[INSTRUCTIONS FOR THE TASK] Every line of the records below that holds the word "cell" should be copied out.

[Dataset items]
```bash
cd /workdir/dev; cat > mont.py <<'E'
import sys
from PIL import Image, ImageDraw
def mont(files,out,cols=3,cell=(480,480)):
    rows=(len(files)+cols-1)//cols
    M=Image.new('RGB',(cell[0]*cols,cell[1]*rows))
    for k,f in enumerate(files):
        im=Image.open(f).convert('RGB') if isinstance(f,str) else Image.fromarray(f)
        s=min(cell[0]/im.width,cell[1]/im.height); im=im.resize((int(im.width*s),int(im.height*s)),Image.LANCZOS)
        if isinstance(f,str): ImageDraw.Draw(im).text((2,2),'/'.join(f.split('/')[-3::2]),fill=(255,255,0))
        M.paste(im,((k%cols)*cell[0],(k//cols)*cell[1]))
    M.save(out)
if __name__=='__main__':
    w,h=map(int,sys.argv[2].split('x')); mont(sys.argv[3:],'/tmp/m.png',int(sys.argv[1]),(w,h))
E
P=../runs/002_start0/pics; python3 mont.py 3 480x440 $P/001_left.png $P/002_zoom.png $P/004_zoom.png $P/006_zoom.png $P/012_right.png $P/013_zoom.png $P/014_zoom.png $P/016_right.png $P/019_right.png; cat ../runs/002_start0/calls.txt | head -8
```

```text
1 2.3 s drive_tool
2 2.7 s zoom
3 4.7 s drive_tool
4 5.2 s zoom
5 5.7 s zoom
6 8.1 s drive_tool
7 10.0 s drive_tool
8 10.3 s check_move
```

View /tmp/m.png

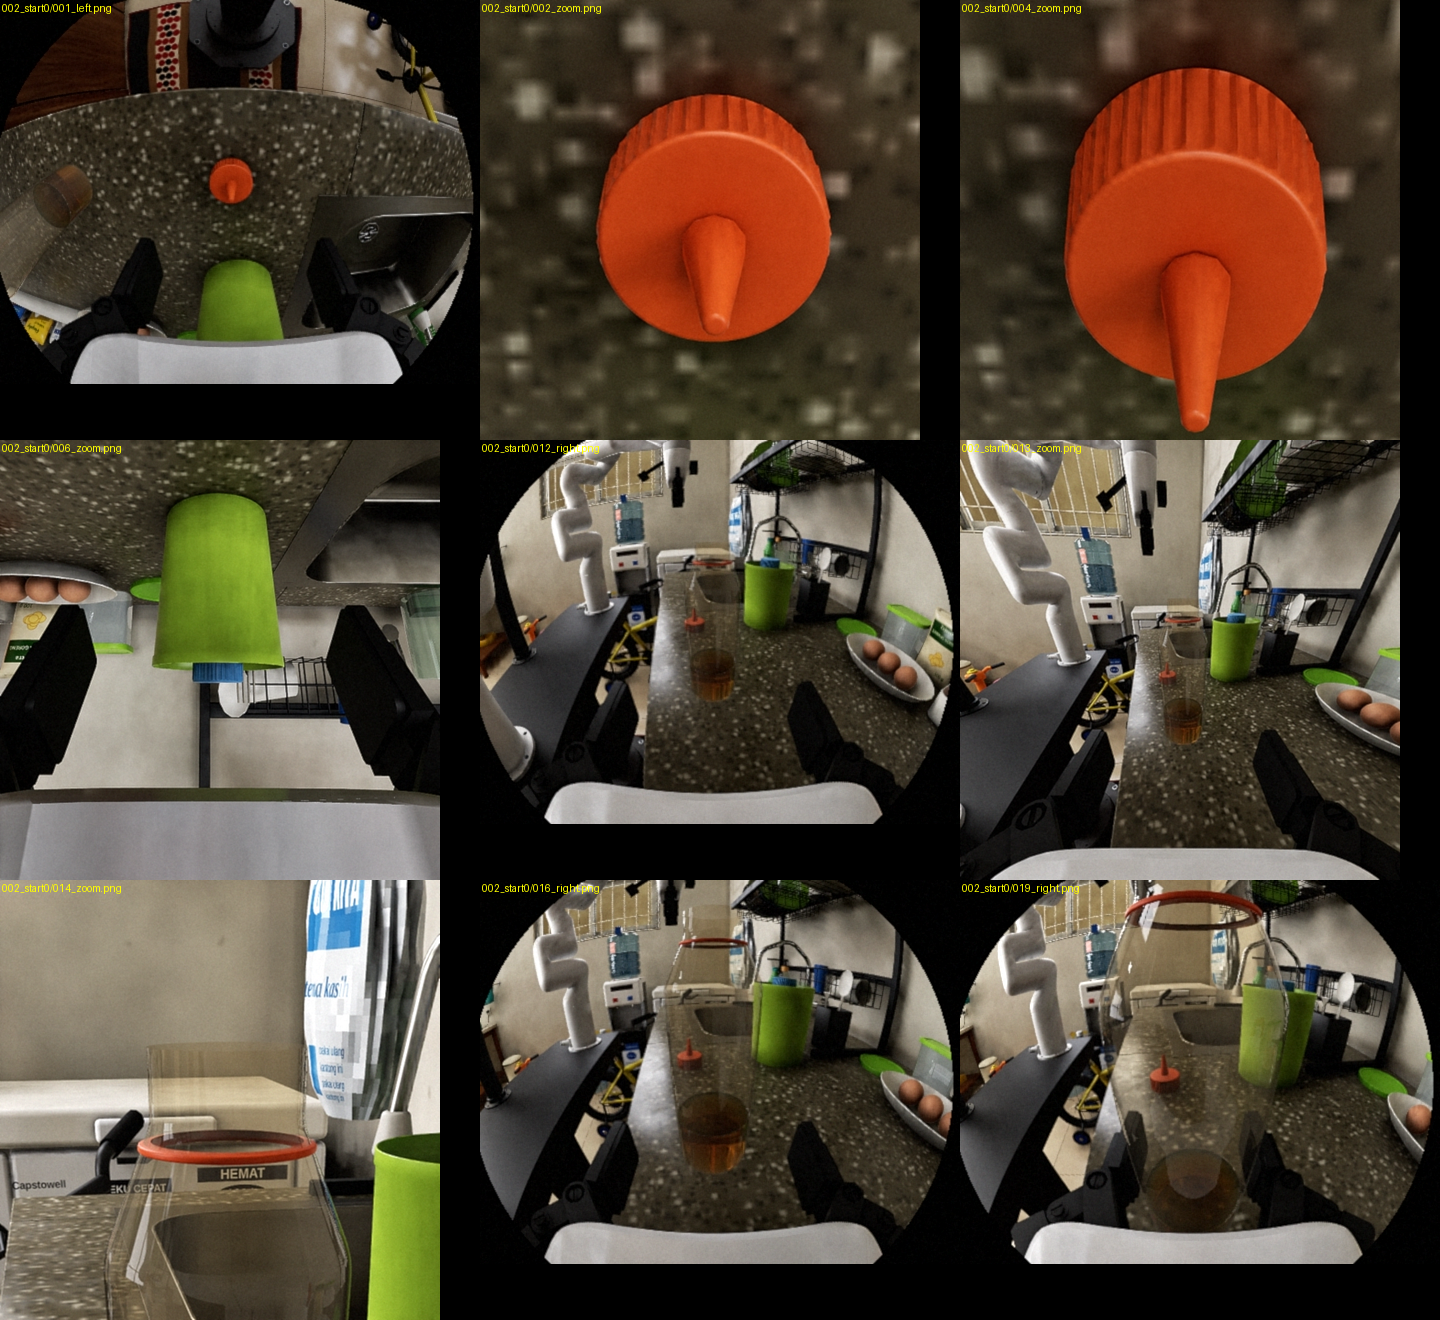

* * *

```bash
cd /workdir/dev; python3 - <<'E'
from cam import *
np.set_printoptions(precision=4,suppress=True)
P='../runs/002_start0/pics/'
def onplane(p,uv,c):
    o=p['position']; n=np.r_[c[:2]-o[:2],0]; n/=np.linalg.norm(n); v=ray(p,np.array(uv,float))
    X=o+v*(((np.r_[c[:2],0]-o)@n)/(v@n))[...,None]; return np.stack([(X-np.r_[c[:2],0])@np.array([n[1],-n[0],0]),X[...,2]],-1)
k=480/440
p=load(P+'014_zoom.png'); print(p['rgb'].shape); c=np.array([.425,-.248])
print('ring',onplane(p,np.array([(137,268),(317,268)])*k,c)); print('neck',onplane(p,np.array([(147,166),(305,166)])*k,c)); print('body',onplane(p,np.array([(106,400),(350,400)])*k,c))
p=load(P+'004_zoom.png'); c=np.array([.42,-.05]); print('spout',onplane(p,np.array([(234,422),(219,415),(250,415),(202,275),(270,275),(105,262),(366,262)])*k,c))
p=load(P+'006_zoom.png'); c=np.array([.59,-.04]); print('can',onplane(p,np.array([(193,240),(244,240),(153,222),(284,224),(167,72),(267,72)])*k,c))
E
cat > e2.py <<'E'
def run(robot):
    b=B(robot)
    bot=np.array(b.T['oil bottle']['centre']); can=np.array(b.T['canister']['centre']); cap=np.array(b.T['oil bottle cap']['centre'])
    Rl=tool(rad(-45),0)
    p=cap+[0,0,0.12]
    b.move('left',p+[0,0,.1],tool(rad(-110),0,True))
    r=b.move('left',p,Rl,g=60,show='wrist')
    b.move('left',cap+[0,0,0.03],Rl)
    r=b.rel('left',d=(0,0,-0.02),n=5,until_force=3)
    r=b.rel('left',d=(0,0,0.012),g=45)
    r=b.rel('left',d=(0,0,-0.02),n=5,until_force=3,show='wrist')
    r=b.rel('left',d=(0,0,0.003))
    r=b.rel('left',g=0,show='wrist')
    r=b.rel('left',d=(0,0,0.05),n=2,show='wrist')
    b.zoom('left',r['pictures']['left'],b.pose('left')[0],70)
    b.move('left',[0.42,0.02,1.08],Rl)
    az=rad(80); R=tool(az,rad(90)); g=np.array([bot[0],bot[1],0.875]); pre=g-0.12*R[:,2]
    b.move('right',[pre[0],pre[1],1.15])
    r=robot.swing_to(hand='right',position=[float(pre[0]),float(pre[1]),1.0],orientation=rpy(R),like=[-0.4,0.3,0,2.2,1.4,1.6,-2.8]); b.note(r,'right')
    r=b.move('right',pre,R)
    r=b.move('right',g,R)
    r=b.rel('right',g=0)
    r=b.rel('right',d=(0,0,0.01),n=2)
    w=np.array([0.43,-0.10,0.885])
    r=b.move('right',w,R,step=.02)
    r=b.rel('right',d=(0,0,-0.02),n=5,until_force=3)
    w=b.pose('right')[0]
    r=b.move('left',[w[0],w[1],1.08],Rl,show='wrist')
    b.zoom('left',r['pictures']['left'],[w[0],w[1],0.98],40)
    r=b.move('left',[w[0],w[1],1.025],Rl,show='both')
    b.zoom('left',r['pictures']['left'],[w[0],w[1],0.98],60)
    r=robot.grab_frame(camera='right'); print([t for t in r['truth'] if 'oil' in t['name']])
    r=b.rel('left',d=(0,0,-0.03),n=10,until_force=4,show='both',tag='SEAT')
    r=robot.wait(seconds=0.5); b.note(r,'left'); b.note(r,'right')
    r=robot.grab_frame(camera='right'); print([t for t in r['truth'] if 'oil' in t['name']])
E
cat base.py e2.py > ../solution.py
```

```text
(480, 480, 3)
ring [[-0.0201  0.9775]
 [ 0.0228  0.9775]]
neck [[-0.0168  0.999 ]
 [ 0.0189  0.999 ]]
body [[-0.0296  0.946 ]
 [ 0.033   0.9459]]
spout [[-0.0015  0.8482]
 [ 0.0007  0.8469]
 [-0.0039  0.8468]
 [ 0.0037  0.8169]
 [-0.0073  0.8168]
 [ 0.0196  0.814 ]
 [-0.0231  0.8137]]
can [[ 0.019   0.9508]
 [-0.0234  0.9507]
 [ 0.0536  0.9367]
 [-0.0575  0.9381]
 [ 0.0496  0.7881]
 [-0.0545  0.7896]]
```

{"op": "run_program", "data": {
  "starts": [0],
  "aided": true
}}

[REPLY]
def mont(files,out,cols=3,cell=(480,480)):
    M=Image.new('RGB',(cell[0]*cols,cell[1]*rows))
        s=min(cell[0]/im.width,cell[1]/im.height); im=im.resize((int(im.width*s),int(im.height*s)),Image.LANCZOS)
        M.paste(im,((k%cols)*cell[0],(k//cols)*cell[1]))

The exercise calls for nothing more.